5 Benefits of Reading to Your Baby
Some parents of babies don't think that reading can benefit them because they don't really understand or comprehend the words and images yet. Believe it or not, it's actually recommended you start reading to your baby from an early age for a number of reasons. Check out just some of the many benefits of reading to your little one.
Benefits of Reading to Your Child
- Promotes life-long love of reading: as you snuggle and name pictures or read sweet rhyming verses from books, you are creating an enjoyable experience. Soon your child will be crawling into your lap for books, your toddler will be carrying books around the house and 'reading' to himself. Later your preschooler will love spending hours at the library and your grade school child will be caught past her bed time reading by flashlight. When you create positive experiences with books it leads to a positive attitude towards books.
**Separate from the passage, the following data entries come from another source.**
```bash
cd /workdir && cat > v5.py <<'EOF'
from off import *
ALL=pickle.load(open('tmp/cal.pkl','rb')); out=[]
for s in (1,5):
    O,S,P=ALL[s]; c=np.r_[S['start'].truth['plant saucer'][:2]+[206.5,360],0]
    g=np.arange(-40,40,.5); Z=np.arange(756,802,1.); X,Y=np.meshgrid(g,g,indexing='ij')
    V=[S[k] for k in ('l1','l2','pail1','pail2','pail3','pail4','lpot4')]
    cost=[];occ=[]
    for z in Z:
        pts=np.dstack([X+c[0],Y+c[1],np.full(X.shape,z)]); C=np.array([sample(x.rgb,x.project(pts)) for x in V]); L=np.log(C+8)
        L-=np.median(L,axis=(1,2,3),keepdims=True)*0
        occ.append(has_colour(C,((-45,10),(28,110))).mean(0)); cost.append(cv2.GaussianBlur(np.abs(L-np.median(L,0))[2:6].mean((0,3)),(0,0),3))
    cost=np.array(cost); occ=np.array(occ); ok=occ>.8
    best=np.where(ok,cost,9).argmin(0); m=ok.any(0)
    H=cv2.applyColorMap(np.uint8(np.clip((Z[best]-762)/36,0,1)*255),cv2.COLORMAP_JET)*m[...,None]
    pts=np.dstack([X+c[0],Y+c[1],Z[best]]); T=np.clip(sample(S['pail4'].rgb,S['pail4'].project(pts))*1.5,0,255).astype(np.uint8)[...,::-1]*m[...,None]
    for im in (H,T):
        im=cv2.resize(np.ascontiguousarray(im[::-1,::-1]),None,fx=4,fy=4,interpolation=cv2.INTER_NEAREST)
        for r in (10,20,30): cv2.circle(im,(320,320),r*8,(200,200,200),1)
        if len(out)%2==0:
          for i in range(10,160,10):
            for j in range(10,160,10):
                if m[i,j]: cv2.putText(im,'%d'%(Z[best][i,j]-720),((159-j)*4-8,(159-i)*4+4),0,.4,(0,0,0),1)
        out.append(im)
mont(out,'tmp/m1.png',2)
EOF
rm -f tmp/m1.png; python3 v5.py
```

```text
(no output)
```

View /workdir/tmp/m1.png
- Increased intelligence: numerous studies show that children who are read to and have access to books tend to have greater intelligence. Reading to your baby provides exposure to vocabulary, sentence structure, speech sounds, and patterns. All of these skills lead to greater academic success and overall increased intelligence.
- Helps speech development: As you name pictures and read stories, your child is listening to your voice, hearing your sounds, watching how your mouth moves, and learning about speech. Repeated exposure to speech sounds fosters your baby's development of their speech. Pretty soon he will also begin 'reading' by babbling sounds as he pats the pictures. He will want to imitate the sounds you make. Soon he will be babbling a wide variety of consonants and vowels.
- Exposes baby to visuals: The foundation for early literacy: language is the cornerstone for reading development. When you read to your baby, you expose her to a world of words and word combinations. As you re-read stories again and again, she picks up on patterns and sentence structure. In the beginning she will only hear your words, but soon she will acknowledge the print and later want to know what word those printed letters spell.
- Expand your child's knowledge base about the world: books will offer glimpses into different countries, cultures, and languages. Books provide a means to see and learn about anything not in your child's daily life. For example, many children learn the names of farm animals from books, not from going to a farm. Books expose children to different ideas and experiences. Books provide opportunities for your child to think beyond their own first-hand experiences.